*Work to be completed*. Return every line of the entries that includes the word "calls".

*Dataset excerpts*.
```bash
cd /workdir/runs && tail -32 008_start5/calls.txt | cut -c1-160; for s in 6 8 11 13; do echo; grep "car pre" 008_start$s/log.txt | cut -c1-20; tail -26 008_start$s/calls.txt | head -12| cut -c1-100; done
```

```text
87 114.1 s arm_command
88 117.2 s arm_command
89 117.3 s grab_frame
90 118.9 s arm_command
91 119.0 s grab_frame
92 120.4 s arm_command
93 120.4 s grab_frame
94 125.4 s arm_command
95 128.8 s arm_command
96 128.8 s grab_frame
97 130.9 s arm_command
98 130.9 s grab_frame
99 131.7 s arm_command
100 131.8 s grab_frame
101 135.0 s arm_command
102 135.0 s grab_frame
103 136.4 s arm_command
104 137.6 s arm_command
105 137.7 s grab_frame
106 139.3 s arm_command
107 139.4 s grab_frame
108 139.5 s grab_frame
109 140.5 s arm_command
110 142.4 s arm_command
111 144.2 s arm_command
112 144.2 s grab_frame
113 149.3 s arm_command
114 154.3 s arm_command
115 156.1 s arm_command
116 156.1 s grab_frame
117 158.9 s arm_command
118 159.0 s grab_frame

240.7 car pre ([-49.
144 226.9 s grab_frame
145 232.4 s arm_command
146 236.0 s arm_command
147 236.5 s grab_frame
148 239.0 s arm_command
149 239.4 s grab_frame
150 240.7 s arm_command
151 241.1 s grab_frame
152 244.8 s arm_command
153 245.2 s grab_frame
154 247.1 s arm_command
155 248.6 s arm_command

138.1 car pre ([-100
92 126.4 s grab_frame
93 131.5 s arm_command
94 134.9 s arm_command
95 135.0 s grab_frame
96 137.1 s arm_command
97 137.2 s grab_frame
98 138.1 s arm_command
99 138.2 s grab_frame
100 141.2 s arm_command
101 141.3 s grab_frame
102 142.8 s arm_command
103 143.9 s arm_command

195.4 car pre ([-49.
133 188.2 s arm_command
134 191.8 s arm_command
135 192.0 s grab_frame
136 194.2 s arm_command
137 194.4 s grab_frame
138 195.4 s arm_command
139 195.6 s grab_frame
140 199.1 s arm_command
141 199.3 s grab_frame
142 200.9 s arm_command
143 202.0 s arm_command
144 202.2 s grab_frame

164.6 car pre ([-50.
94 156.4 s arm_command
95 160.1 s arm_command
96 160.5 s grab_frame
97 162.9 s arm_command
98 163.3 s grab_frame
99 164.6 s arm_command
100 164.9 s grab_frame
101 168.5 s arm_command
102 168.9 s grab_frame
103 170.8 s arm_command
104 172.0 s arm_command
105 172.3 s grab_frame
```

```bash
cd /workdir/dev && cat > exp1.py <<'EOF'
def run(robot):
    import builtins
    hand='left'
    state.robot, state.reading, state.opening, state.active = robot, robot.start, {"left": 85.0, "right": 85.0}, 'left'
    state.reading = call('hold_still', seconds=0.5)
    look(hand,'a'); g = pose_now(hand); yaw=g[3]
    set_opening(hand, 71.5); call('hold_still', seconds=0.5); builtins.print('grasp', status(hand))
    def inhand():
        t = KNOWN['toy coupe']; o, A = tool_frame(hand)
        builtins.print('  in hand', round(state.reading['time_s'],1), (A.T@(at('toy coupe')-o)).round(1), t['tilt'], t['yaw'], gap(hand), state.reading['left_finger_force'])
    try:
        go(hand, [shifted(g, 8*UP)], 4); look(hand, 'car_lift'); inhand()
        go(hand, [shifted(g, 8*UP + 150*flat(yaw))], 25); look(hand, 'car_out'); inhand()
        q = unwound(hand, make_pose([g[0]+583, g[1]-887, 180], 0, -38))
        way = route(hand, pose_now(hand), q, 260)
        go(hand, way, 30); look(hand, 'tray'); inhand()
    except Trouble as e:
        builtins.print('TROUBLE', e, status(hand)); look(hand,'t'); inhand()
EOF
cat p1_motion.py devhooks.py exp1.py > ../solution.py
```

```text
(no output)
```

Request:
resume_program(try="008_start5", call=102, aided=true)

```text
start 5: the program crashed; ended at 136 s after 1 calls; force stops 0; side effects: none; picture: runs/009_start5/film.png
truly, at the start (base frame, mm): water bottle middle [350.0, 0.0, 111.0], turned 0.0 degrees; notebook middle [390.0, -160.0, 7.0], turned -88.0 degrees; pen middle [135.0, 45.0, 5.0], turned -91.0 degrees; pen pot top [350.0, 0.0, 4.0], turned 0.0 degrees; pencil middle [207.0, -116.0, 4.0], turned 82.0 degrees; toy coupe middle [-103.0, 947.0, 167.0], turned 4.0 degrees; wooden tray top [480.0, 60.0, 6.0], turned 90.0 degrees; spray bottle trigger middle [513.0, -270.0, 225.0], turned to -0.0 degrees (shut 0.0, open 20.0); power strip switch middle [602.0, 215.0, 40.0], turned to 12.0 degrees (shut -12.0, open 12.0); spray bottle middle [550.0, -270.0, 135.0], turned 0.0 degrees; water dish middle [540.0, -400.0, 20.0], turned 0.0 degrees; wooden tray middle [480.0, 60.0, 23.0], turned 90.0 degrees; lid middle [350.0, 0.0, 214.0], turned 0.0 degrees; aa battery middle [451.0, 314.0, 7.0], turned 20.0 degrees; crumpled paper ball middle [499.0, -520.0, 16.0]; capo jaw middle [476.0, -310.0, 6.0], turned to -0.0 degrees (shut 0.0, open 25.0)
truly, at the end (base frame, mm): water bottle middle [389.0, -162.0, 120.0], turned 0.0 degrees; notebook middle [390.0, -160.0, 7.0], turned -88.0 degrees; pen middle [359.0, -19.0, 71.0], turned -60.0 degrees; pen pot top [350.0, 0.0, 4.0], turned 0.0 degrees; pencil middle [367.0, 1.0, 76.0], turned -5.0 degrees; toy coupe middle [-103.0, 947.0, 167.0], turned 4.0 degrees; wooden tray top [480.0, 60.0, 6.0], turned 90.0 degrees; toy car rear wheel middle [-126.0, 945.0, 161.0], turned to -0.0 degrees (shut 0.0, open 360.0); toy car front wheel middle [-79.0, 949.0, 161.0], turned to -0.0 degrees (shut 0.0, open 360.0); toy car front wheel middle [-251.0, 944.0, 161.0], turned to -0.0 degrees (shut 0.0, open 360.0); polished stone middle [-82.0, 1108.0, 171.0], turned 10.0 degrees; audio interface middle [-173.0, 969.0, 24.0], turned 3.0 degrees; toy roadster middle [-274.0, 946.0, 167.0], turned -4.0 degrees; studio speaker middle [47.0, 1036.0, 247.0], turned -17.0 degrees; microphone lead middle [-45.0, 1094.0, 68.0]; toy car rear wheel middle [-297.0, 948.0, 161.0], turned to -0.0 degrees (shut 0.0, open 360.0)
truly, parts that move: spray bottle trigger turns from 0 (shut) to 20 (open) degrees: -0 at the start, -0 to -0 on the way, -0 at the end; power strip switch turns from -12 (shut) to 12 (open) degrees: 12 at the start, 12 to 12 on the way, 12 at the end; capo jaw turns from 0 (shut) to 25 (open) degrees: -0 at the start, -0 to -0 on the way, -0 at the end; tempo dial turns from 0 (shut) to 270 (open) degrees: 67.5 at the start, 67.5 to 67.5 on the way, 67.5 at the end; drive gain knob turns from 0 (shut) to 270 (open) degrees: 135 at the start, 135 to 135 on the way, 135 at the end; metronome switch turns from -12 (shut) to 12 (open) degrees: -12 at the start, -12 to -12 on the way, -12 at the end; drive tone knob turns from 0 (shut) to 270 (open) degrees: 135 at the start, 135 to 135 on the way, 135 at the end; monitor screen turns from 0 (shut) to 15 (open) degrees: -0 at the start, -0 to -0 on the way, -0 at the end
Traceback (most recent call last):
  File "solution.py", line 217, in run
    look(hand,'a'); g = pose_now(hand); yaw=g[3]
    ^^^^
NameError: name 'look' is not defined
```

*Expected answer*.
cd /workdir/runs && tail -32 008_start5/calls.txt | cut -c1-160; for s in 6 8 11 13; do echo; grep "car pre" 008_start$s/log.txt | cut -c1-20; tail -26 008_start$s/calls.txt | head -12| cut -c1-100; done
start 5: the program crashed; ended at 136 s after 1 calls; force stops 0; side effects: none; picture: runs/009_start5/film.png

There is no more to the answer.